A Prefeitura de São Paulo quer retirar das ruas, à força se for preciso, usuários de drogas que recusem tratamento. A administração já busca uma alternativa jurídica para isso.


O prefeito Gilberto Kassab (PSD) disse ontem, durante a sabatina Folha/UOL, que a ideia é “dar mais liberdade” para as equipes de saúde e de assistência social da prefeitura poderem atuar com usuários de drogas. O alvo principal é a cracolândia.

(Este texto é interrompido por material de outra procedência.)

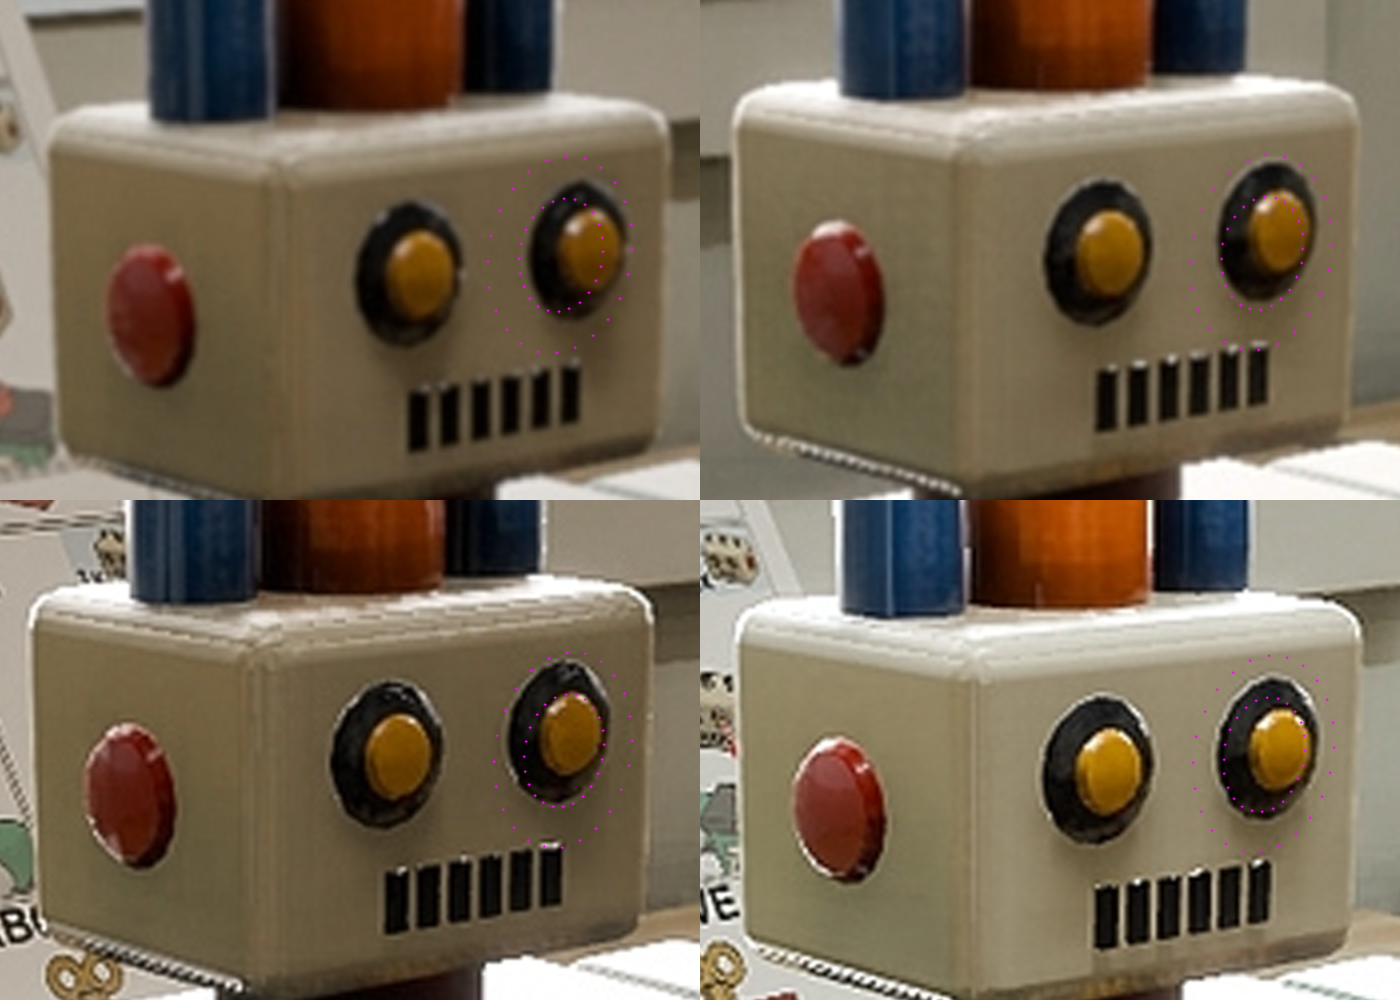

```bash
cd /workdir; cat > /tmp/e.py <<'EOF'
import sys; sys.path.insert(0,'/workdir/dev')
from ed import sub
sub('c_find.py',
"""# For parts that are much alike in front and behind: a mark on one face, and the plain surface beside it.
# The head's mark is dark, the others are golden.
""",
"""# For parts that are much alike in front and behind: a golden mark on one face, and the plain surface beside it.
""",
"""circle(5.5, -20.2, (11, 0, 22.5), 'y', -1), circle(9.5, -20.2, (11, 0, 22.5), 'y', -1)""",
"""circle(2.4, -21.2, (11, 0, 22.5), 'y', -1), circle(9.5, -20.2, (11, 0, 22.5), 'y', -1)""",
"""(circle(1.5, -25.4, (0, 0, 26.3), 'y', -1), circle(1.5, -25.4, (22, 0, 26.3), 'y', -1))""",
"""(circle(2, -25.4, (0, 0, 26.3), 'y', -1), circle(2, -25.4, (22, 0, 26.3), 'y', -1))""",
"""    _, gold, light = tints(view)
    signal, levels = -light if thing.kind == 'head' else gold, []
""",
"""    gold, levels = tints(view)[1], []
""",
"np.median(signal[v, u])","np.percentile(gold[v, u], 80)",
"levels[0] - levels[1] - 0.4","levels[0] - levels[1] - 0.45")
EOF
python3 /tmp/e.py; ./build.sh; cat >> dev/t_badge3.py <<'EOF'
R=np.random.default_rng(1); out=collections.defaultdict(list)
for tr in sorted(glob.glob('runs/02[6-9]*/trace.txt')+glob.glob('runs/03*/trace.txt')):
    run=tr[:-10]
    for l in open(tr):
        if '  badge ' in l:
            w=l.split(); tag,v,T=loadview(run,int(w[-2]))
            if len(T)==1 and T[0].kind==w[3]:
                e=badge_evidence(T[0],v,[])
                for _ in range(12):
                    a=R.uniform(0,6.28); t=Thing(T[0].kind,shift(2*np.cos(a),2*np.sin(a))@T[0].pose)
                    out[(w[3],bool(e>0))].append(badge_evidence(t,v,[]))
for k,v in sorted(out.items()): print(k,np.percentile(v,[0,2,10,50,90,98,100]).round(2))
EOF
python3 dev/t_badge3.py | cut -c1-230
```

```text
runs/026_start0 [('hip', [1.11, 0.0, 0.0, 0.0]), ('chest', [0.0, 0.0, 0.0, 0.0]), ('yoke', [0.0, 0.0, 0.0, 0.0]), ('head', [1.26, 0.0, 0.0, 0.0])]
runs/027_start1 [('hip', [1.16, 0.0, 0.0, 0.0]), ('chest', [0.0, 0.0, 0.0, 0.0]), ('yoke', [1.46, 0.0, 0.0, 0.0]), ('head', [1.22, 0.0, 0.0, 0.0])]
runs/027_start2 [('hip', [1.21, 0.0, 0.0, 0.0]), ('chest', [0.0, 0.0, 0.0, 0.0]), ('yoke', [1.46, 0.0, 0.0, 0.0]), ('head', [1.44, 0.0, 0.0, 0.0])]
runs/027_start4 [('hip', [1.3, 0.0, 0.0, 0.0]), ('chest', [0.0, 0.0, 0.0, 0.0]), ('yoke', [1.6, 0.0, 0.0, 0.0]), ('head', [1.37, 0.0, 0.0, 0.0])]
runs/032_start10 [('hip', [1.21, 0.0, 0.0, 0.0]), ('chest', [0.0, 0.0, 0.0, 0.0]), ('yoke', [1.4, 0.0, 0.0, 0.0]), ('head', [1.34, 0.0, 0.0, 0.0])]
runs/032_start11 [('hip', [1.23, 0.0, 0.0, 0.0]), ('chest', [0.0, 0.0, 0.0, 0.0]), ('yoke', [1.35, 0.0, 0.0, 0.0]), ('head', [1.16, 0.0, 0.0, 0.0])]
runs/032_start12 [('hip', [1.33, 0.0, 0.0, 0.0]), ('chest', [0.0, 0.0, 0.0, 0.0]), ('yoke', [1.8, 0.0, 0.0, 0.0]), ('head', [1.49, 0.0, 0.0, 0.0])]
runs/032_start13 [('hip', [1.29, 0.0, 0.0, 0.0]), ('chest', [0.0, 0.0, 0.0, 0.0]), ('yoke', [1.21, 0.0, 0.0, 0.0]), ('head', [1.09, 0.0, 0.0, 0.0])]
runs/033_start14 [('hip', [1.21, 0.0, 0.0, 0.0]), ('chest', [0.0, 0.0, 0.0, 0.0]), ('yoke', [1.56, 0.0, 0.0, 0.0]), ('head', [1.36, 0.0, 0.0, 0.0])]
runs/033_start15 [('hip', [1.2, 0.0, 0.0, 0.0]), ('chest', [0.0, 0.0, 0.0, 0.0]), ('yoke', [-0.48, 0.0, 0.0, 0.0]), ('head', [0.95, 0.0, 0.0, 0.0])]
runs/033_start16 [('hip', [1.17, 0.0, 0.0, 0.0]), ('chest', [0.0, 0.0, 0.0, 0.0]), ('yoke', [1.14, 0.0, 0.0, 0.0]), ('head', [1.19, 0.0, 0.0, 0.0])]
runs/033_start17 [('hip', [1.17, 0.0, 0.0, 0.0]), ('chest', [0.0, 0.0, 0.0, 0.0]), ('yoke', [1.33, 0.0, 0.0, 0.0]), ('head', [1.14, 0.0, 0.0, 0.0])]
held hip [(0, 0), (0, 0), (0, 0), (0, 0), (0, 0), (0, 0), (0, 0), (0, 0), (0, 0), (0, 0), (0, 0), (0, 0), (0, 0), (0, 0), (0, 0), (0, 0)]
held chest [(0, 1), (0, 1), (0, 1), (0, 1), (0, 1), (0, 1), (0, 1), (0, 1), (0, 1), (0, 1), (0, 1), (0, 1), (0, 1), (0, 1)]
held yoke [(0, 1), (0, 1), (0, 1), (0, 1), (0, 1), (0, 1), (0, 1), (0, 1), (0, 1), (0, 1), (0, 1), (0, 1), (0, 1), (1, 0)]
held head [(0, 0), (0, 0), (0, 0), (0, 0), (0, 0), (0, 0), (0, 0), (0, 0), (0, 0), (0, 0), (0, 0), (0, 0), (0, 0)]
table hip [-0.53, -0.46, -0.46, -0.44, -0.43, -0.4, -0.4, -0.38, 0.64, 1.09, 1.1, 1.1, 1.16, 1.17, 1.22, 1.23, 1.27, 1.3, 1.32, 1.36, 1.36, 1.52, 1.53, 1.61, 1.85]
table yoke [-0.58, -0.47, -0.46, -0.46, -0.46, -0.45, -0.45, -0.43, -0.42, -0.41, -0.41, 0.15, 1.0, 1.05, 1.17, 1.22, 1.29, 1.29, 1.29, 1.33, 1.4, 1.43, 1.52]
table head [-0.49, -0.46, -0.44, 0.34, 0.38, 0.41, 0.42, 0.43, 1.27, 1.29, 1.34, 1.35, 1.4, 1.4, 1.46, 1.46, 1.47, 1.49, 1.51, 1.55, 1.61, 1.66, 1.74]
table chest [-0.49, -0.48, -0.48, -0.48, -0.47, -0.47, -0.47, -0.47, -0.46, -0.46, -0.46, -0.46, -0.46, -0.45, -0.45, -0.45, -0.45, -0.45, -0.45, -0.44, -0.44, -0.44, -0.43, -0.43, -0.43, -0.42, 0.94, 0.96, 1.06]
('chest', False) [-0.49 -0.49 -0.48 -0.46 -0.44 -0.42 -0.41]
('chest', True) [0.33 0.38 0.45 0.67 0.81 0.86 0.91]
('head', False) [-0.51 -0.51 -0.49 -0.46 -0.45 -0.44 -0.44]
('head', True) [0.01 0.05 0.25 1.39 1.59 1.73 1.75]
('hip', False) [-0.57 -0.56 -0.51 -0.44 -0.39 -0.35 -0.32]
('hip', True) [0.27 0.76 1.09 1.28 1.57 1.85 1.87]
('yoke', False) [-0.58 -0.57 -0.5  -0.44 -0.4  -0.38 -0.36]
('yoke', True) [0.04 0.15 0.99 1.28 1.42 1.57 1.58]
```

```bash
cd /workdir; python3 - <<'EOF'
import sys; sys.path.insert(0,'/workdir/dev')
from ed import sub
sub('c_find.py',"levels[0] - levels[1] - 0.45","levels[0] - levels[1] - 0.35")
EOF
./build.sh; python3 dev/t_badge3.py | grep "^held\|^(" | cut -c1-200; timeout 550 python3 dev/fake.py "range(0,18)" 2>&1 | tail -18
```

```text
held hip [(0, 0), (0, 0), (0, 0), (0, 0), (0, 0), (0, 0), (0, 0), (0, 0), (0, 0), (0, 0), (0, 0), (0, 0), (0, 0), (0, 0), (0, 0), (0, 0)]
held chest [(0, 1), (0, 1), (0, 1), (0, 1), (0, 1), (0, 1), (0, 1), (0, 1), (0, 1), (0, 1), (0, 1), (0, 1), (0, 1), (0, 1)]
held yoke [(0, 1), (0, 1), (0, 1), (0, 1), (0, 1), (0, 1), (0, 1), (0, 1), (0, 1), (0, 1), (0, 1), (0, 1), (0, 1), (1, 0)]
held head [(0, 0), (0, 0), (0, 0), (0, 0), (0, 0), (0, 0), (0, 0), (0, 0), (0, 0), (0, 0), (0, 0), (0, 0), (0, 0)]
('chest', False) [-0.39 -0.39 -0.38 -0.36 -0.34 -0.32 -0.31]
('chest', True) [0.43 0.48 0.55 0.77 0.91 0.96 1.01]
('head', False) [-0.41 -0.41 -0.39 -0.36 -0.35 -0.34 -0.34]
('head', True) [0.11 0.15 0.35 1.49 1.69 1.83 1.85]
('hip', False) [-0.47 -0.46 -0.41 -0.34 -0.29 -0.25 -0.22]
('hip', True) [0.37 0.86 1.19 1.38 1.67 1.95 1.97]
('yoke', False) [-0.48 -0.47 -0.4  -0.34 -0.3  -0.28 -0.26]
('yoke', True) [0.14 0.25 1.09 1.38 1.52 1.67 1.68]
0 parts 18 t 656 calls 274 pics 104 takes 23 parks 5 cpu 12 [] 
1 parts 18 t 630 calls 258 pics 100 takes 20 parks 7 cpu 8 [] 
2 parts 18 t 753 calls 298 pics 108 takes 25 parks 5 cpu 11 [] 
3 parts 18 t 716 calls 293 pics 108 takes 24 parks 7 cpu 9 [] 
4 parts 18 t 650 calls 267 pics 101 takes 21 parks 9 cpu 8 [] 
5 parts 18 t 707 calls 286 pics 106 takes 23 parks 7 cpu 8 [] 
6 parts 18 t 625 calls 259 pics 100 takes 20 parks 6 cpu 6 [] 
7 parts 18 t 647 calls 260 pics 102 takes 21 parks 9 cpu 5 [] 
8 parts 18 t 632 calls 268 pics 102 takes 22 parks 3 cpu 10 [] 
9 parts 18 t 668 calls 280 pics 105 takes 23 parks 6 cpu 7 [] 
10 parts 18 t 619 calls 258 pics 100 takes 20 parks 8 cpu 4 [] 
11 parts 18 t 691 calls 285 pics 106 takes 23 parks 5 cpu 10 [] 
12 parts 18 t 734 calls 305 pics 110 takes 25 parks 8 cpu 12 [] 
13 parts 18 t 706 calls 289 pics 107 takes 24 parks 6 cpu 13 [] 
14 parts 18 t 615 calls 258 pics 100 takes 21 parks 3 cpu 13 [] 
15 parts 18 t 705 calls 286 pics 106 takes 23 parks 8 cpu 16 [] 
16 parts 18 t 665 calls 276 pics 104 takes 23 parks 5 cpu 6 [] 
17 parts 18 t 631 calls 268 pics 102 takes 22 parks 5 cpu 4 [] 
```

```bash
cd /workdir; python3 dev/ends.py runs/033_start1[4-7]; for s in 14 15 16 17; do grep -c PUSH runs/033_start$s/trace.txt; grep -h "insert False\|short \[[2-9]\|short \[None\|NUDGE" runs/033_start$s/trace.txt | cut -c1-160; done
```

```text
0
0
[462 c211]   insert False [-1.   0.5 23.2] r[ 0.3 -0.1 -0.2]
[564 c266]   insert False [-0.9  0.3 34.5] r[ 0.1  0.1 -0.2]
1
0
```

Cláudio Lembo, secretário de Negócios Jurídicos e ex-governador, disse que está conversando com o TJ (Tribunal de Justiça), o Ministério Público e a Defensoria Pública sobre o assunto. Lembo pretende criar um “consenso jurídico” para embasar as ações da prefeitura.
A Defensoria negou que esteja participando das discussões. O TJ não confirmou estar participando da discussão e o Ministério Público não respondeu.


Segundo Lembo, o principal argumento de quem é contrário à medida é que o direito à locomoção, ou “direito de ir e vir”, não permite a retirada compulsória de pessoas das ruas.“Mas também existe o direito à dignidade humana e à integridade física. Precisamos achar um equilíbrio.”Lembo afirmou, no entanto, que as discussões ainda são iniciais e não há data para serem concluídas.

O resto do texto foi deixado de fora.